Do all academics think this way? Even all liberal academics? By no means. But a hell of a lot of them do. If you doubt this, take a look at the comboxes of philosophy blogs where the APA petition controversy has been discussed. Or sit in on a course in ethnic studies, women’s history, or gay and lesbian history – where, as everyone knows, you will never hear that there are two sides in the debate over affirmative action, or feminism, or “gay rights.” What you will hear instead is rather: “Here are the good guys (liberals) and the bad guys (conservatives), here’s how the former have made ‘progress’ in defeating the latter, and here’s where further ‘progress’ still needs to be made.” This is liberal apologetics, politics by other means, masquerading as objective scholarship. Not that all left-wing academics realize this. The inability of some of them even to conceive of a serious argument for conservative religious and moral views – that is to say, their own bigotry and ignorance – is touted precisely as unanswerable evidence of the objectivity and rational superiority of their position. “Such ideas are beyond the moral and intellectual pale. I know that because there are and can be no serious arguments for them. And I know there are and can be no serious arguments for them because, you know, look how immoral and intellectually frivolous they obviously are!” The circle is closed. Like the fundamentalist of liberal caricature who dismisses all objections a priori as Satanic deceptions, (some) left-wing academics dismiss conservative arguments a priori as mere rationalizations of superstition and prejudice.

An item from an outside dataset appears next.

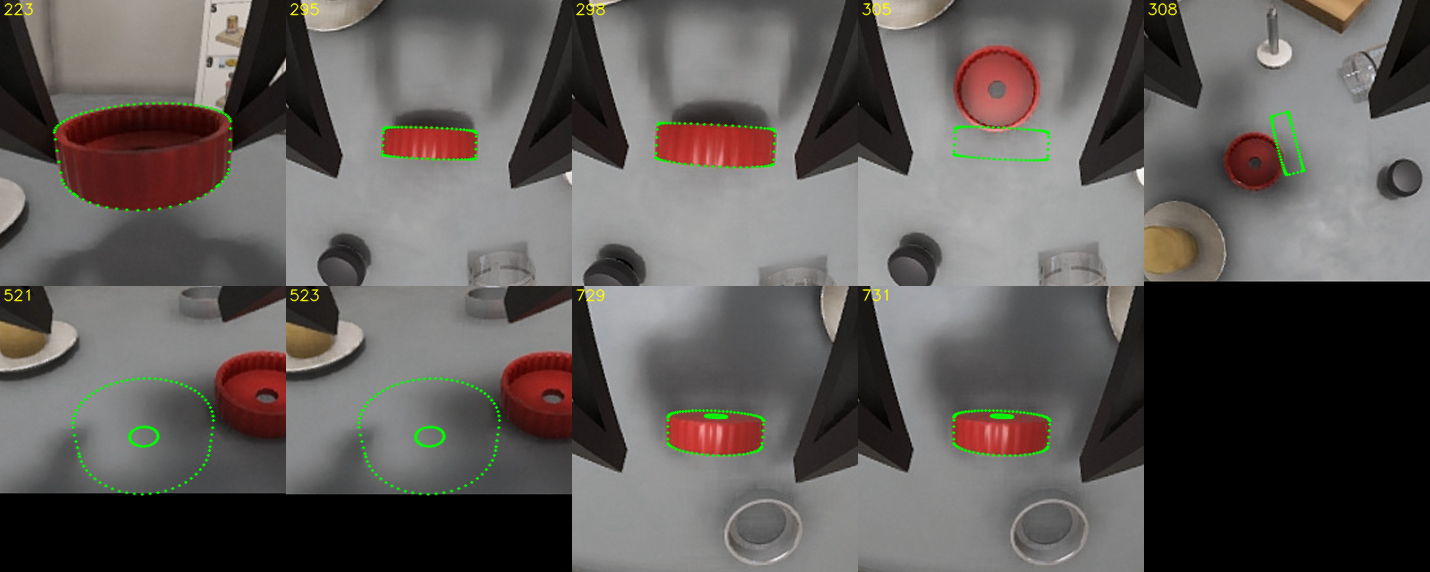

It is amazing how exactly Rorty’s acknowledged program corresponds to the agenda I attributed to the modern university in the second of a three-part Tech Central Station series on universities and the Left I wrote several years ago. (See here, here, and here.) As I argue in the series, that agenda cannot properly be understood except in religious terms – as the propagation of a counter-religion intended to supplant the traditional religious worldview of the West. The origins of this counter-religion, and its inherently immoral and irrational character, are among the themes explored in The Last Superstition.